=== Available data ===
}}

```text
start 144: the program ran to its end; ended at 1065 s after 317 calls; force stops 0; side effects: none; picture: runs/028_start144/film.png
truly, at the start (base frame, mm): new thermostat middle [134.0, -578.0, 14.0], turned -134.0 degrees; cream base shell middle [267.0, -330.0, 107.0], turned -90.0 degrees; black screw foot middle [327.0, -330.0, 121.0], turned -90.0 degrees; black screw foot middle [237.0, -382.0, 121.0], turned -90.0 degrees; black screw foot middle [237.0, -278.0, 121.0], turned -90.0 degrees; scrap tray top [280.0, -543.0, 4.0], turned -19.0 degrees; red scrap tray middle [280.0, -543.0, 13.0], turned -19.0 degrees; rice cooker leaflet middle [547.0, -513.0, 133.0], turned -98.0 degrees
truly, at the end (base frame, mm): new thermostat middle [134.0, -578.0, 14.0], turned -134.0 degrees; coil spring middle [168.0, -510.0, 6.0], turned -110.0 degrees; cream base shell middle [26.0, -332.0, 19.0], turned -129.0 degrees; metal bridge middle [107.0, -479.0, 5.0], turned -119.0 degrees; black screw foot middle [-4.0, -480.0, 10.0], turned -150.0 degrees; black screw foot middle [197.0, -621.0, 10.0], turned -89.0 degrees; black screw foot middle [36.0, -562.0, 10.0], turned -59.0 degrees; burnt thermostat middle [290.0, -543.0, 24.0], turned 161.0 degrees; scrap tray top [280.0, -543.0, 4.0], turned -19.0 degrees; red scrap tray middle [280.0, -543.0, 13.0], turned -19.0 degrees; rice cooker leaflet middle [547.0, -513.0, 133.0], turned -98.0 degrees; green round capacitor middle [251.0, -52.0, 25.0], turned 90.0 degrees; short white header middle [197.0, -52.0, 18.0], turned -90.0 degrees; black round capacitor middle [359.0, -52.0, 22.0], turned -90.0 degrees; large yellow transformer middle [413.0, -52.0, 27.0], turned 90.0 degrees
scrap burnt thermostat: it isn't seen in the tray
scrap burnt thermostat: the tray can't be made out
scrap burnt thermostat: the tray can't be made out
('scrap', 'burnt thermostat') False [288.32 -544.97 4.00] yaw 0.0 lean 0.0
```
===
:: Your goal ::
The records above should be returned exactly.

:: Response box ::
}}

```text
start 144: the program ran to its end; ended at 1065 s after 317 calls; force stops 0; side effects: none; picture: runs/028_start144/film.png
truly, at the start (base frame, mm): new thermostat middle [134.0, -578.0, 14.0], turned -134.0 degrees; cream base shell middle [267.0, -330.0, 107.0], turned -90.0 degrees; black screw foot middle [327.0, -330.0, 121.0], turned -90.0 degrees; black screw foot middle [237.0, -382.0, 121.0], turned -90.0 degrees; black screw foot middle [237.0, -278.0, 121.0], turned -90.0 degrees; scrap tray top [280.0, -543.0, 4.0], turned -19.0 degrees; red scrap tray middle [280.0, -543.0, 13.0], turned -19.0 degrees; rice cooker leaflet middle [547.0, -513.0, 133.0], turned -98.0 degrees
truly, at the end (base frame, mm): new thermostat middle [134.0, -578.0, 14.0], turned -134.0 degrees; coil spring middle [168.0, -510.0, 6.0], turned -110.0 degrees; cream base shell middle [26.0, -332.0, 19.0], turned -129.0 degrees; metal bridge middle [107.0, -479.0, 5.0], turned -119.0 degrees; black screw foot middle [-4.0, -480.0, 10.0], turned -150.0 degrees; black screw foot middle [197.0, -621.0, 10.0], turned -89.0 degrees; black screw foot middle [36.0, -562.0, 10.0], turned -59.0 degrees; burnt thermostat middle [290.0, -543.0, 24.0], turned 161.0 degrees; scrap tray top [280.0, -543.0, 4.0], turned -19.0 degrees; red scrap tray middle [280.0, -543.0, 13.0], turned -19.0 degrees; rice cooker leaflet middle [547.0, -513.0, 133.0], turned -98.0 degrees; green round capacitor middle [251.0, -52.0, 25.0], turned 90.0 degrees; short white header middle [197.0, -52.0, 18.0], turned -90.0 degrees; black round capacitor middle [359.0, -52.0, 22.0], turned -90.0 degrees; large yellow transformer middle [413.0, -52.0, 27.0], turned 90.0 degrees
scrap burnt thermostat: it isn't seen in the tray
scrap burnt thermostat: the tray can't be made out
scrap burnt thermostat: the tray can't be made out
('scrap', 'burnt thermostat') False [288.32 -544.97 4.00] yaw 0.0 lean 0.0
```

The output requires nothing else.